Because the TCP connection is not closed for a long time, the server must save the connection status in the memory, which actually occupies the server's resources. If there are a large number of idle long connections that are not sent, it will quickly exhaust the server's resources.
Therefore, long connections need to be closed [at the right time]. Close the long connection, which can be done on the client or the server.
On the client side, you can add the "Connection: close" field to the request header to tell the server: "Close the tcp connection after this communication is complete." When the server sees this field, it knows that the client wants to actively close the connection, so it adds this "Connection: close" field to the response message, and after the response is sent, it calls the Socket API to close the TCP connection.
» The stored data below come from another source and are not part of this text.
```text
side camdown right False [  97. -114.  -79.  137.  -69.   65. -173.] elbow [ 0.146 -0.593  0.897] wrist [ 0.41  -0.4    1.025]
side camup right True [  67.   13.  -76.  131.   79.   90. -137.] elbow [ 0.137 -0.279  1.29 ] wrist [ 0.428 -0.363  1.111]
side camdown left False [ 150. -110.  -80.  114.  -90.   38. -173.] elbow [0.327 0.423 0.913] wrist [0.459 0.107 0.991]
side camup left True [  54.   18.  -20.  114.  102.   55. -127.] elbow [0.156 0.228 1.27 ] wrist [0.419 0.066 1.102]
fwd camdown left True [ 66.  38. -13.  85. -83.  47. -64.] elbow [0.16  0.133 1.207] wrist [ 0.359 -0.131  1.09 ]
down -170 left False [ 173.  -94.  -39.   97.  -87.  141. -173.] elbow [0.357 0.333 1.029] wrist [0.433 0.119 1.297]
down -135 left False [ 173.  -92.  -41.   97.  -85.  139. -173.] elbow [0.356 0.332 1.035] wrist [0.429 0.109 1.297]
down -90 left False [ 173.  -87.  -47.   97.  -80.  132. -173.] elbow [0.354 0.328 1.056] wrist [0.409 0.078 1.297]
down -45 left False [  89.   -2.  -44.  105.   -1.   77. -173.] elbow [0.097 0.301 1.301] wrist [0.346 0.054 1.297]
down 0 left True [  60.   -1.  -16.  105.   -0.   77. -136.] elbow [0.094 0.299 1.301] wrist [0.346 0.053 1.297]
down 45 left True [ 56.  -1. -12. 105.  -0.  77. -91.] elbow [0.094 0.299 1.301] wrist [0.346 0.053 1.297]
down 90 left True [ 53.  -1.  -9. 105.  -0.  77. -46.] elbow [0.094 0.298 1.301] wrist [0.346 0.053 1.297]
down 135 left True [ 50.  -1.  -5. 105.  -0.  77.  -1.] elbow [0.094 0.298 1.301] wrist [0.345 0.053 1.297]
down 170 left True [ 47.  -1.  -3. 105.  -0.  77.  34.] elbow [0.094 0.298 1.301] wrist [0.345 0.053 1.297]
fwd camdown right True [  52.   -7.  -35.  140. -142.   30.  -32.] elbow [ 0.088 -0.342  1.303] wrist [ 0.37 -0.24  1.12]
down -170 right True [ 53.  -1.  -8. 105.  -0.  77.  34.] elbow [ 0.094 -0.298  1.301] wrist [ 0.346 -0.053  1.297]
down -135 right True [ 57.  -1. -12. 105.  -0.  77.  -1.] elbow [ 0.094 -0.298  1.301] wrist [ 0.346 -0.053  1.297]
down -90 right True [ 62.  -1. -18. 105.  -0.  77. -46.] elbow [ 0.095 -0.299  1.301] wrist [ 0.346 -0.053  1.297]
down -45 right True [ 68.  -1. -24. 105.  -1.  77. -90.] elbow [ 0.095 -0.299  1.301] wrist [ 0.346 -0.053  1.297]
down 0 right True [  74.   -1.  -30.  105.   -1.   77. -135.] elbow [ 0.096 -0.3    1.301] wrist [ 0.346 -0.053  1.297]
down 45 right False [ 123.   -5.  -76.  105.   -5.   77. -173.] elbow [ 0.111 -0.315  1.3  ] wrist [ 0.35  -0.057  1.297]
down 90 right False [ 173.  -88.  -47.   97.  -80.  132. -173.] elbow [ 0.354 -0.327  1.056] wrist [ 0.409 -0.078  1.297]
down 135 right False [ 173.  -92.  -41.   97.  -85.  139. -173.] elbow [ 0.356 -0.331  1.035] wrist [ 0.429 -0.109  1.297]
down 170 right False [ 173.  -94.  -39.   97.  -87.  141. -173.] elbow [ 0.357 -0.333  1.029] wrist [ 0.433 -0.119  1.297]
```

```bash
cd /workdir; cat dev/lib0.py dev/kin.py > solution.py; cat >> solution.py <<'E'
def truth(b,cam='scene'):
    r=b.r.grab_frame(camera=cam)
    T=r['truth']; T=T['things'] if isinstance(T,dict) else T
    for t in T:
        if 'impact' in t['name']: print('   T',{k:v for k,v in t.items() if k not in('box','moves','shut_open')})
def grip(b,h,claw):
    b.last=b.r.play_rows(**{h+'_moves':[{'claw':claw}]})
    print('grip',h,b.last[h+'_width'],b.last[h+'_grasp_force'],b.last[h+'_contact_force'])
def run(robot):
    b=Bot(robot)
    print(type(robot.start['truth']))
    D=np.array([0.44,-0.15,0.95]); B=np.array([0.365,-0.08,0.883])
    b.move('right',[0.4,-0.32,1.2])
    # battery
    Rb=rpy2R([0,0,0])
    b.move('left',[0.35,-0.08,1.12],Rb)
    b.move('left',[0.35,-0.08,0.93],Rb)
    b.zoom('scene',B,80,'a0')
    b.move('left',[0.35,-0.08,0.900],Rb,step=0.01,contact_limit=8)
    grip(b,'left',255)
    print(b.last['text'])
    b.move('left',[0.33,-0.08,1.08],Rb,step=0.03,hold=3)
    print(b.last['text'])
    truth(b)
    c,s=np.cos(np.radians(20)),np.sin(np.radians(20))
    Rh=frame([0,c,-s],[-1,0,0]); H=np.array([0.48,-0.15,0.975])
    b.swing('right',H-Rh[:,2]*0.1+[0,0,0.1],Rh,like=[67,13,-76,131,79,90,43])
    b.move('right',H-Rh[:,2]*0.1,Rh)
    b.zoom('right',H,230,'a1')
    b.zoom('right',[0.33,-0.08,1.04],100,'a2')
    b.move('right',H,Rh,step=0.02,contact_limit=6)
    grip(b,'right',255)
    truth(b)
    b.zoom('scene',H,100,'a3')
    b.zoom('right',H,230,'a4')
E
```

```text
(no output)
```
The server usually does not actively close the tcp connection, but has some strategies for closing long connections. Take Nginx as an example. There are two ways:

  1. Use the "keepalive_timeout" command to set the timeout period for a long connection. If there is no data flow on the tcp connection for a period of time, the tcp connection will be actively disconnected, so as to avoid idle tcp connections occupying server resources.
  2. Use the "keepalive_requests" command to set the maximum number of http requests that can be sent on a long connection. For example, if it is set to N, then when Nginx processes N requests on this connection, it will also actively disconnect the long connection.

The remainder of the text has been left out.